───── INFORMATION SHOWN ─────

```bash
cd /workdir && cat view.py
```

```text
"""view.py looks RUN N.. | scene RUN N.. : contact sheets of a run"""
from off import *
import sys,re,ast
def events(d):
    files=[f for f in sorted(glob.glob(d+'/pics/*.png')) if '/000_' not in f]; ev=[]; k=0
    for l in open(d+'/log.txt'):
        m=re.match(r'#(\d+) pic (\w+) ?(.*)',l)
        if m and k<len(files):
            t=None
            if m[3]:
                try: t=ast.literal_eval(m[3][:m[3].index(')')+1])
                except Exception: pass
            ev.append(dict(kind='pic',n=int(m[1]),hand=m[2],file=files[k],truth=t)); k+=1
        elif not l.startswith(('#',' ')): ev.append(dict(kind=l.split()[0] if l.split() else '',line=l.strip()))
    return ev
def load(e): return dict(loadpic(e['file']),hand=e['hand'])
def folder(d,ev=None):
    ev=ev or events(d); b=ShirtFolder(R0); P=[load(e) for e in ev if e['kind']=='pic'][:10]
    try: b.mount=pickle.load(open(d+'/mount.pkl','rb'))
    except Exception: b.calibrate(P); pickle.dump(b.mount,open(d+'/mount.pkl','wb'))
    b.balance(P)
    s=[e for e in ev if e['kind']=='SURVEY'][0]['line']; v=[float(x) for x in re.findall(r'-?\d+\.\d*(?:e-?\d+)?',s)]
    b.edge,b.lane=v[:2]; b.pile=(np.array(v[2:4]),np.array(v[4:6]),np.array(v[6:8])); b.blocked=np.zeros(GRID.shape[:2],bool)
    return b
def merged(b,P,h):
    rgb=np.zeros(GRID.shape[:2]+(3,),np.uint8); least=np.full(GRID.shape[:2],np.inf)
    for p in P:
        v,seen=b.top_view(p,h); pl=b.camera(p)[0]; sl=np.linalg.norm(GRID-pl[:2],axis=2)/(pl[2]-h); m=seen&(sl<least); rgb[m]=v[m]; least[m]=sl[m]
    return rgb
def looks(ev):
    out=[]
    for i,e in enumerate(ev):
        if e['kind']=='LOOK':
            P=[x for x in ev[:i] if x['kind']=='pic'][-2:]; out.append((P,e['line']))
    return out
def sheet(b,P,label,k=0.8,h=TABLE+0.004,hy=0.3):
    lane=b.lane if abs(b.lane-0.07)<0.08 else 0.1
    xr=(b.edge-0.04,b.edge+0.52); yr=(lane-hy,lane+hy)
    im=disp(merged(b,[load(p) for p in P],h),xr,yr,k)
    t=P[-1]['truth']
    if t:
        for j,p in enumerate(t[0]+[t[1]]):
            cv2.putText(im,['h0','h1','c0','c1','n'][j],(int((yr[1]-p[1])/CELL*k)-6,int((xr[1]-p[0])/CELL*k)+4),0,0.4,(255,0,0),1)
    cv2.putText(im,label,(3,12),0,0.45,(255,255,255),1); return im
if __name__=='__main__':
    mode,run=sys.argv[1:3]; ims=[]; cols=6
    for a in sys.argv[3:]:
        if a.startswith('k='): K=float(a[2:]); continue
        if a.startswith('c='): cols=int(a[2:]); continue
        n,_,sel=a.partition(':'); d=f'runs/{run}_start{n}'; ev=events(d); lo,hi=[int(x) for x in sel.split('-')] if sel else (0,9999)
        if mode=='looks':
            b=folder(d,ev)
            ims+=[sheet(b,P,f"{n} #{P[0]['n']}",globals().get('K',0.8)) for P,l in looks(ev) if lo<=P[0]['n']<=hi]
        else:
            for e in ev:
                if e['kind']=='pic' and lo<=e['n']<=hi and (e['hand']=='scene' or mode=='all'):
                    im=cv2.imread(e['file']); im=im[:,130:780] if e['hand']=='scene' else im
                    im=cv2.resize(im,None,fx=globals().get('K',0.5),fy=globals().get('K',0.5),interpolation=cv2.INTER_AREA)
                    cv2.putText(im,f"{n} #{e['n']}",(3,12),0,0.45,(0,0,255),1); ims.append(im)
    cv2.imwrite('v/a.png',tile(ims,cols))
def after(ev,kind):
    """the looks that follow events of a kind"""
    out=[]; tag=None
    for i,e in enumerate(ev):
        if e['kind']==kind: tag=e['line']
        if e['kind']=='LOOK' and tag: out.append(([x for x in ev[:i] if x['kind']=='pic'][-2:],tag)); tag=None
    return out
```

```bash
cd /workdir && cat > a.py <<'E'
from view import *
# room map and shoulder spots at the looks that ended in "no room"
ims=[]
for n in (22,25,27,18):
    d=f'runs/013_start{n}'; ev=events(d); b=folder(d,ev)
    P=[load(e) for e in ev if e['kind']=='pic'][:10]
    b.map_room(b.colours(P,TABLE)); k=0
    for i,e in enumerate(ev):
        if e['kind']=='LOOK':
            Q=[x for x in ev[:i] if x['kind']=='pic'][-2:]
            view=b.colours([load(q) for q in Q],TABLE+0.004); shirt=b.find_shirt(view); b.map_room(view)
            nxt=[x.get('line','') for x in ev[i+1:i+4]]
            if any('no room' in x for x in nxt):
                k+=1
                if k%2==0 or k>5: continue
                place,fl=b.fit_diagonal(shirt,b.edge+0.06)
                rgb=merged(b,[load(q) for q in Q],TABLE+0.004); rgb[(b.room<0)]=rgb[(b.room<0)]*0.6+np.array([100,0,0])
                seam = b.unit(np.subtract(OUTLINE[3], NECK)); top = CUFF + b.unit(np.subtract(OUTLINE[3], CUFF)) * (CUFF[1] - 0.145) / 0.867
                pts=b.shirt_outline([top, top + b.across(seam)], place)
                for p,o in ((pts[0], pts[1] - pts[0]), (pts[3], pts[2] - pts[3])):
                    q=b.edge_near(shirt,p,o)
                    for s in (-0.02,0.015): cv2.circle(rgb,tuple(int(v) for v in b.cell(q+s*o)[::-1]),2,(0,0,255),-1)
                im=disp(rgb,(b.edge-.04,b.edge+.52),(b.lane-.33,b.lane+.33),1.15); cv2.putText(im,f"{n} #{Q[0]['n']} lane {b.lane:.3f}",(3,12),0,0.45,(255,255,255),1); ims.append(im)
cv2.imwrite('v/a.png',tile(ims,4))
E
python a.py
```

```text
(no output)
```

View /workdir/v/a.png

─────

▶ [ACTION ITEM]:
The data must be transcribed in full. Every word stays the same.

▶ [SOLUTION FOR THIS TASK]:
```bash
cd /workdir && cat view.py
```

```text
"""view.py looks RUN N.. | scene RUN N.. : contact sheets of a run"""
from off import *
import sys,re,ast
def events(d):
    files=[f for f in sorted(glob.glob(d+'/pics/*.png')) if '/000_' not in f]; ev=[]; k=0
    for l in open(d+'/log.txt'):
        m=re.match(r'#(\d+) pic (\w+) ?(.*)',l)
        if m and k<len(files):
            t=None
            if m[3]:
                try: t=ast.literal_eval(m[3][:m[3].index(')')+1])
                except Exception: pass
            ev.append(dict(kind='pic',n=int(m[1]),hand=m[2],file=files[k],truth=t)); k+=1
        elif not l.startswith(('#',' ')): ev.append(dict(kind=l.split()[0] if l.split() else '',line=l.strip()))
    return ev
def load(e): return dict(loadpic(e['file']),hand=e['hand'])
def folder(d,ev=None):
    ev=ev or events(d); b=ShirtFolder(R0); P=[load(e) for e in ev if e['kind']=='pic'][:10]
    try: b.mount=pickle.load(open(d+'/mount.pkl','rb'))
    except Exception: b.calibrate(P); pickle.dump(b.mount,open(d+'/mount.pkl','wb'))
    b.balance(P)
    s=[e for e in ev if e['kind']=='SURVEY'][0]['line']; v=[float(x) for x in re.findall(r'-?\d+\.\d*(?:e-?\d+)?',s)]
    b.edge,b.lane=v[:2]; b.pile=(np.array(v[2:4]),np.array(v[4:6]),np.array(v[6:8])); b.blocked=np.zeros(GRID.shape[:2],bool)
    return b
def merged(b,P,h):
    rgb=np.zeros(GRID.shape[:2]+(3,),np.uint8); least=np.full(GRID.shape[:2],np.inf)
    for p in P:
        v,seen=b.top_view(p,h); pl=b.camera(p)[0]; sl=np.linalg.norm(GRID-pl[:2],axis=2)/(pl[2]-h); m=seen&(sl<least); rgb[m]=v[m]; least[m]=sl[m]
    return rgb
def looks(ev):
    out=[]
    for i,e in enumerate(ev):
        if e['kind']=='LOOK':
            P=[x for x in ev[:i] if x['kind']=='pic'][-2:]; out.append((P,e['line']))
    return out
def sheet(b,P,label,k=0.8,h=TABLE+0.004,hy=0.3):
    lane=b.lane if abs(b.lane-0.07)<0.08 else 0.1
    xr=(b.edge-0.04,b.edge+0.52); yr=(lane-hy,lane+hy)
    im=disp(merged(b,[load(p) for p in P],h),xr,yr,k)
    t=P[-1]['truth']
    if t:
        for j,p in enumerate(t[0]+[t[1]]):
            cv2.putText(im,['h0','h1','c0','c1','n'][j],(int((yr[1]-p[1])/CELL*k)-6,int((xr[1]-p[0])/CELL*k)+4),0,0.4,(255,0,0),1)
    cv2.putText(im,label,(3,12),0,0.45,(255,255,255),1); return im
if __name__=='__main__':
    mode,run=sys.argv[1:3]; ims=[]; cols=6
    for a in sys.argv[3:]:
        if a.startswith('k='): K=float(a[2:]); continue
        if a.startswith('c='): cols=int(a[2:]); continue
        n,_,sel=a.partition(':'); d=f'runs/{run}_start{n}'; ev=events(d); lo,hi=[int(x) for x in sel.split('-')] if sel else (0,9999)
        if mode=='looks':
            b=folder(d,ev)
            ims+=[sheet(b,P,f"{n} #{P[0]['n']}",globals().get('K',0.8)) for P,l in looks(ev) if lo<=P[0]['n']<=hi]
        else:
            for e in ev:
                if e['kind']=='pic' and lo<=e['n']<=hi and (e['hand']=='scene' or mode=='all'):
                    im=cv2.imread(e['file']); im=im[:,130:780] if e['hand']=='scene' else im
                    im=cv2.resize(im,None,fx=globals().get('K',0.5),fy=globals().get('K',0.5),interpolation=cv2.INTER_AREA)
                    cv2.putText(im,f"{n} #{e['n']}",(3,12),0,0.45,(0,0,255),1); ims.append(im)
    cv2.imwrite('v/a.png',tile(ims,cols))
def after(ev,kind):
    """the looks that follow events of a kind"""
    out=[]; tag=None
    for i,e in enumerate(ev):
        if e['kind']==kind: tag=e['line']
        if e['kind']=='LOOK' and tag: out.append(([x for x in ev[:i] if x['kind']=='pic'][-2:],tag)); tag=None
    return out
```

```bash
cd /workdir && cat > a.py <<'E'
from view import *
# room map and shoulder spots at the looks that ended in "no room"
ims=[]
for n in (22,25,27,18):
    d=f'runs/013_start{n}'; ev=events(d); b=folder(d,ev)
    P=[load(e) for e in ev if e['kind']=='pic'][:10]
    b.map_room(b.colours(P,TABLE)); k=0
    for i,e in enumerate(ev):
        if e['kind']=='LOOK':
            Q=[x for x in ev[:i] if x['kind']=='pic'][-2:]
            view=b.colours([load(q) for q in Q],TABLE+0.004); shirt=b.find_shirt(view); b.map_room(view)
            nxt=[x.get('line','') for x in ev[i+1:i+4]]
            if any('no room' in x for x in nxt):
                k+=1
                if k%2==0 or k>5: continue
                place,fl=b.fit_diagonal(shirt,b.edge+0.06)
                rgb=merged(b,[load(q) for q in Q],TABLE+0.004); rgb[(b.room<0)]=rgb[(b.room<0)]*0.6+np.array([100,0,0])
                seam = b.unit(np.subtract(OUTLINE[3], NECK)); top = CUFF + b.unit(np.subtract(OUTLINE[3], CUFF)) * (CUFF[1] - 0.145) / 0.867
                pts=b.shirt_outline([top, top + b.across(seam)], place)
                for p,o in ((pts[0], pts[1] - pts[0]), (pts[3], pts[2] - pts[3])):
                    q=b.edge_near(shirt,p,o)
                    for s in (-0.02,0.015): cv2.circle(rgb,tuple(int(v) for v in b.cell(q+s*o)[::-1]),2,(0,0,255),-1)
                im=disp(rgb,(b.edge-.04,b.edge+.52),(b.lane-.33,b.lane+.33),1.15); cv2.putText(im,f"{n} #{Q[0]['n']} lane {b.lane:.3f}",(3,12),0,0.45,(255,255,255),1); ims.append(im)
cv2.imwrite('v/a.png',tile(ims,4))
E
python a.py
```

```text
(no output)
```

View /workdir/v/a.png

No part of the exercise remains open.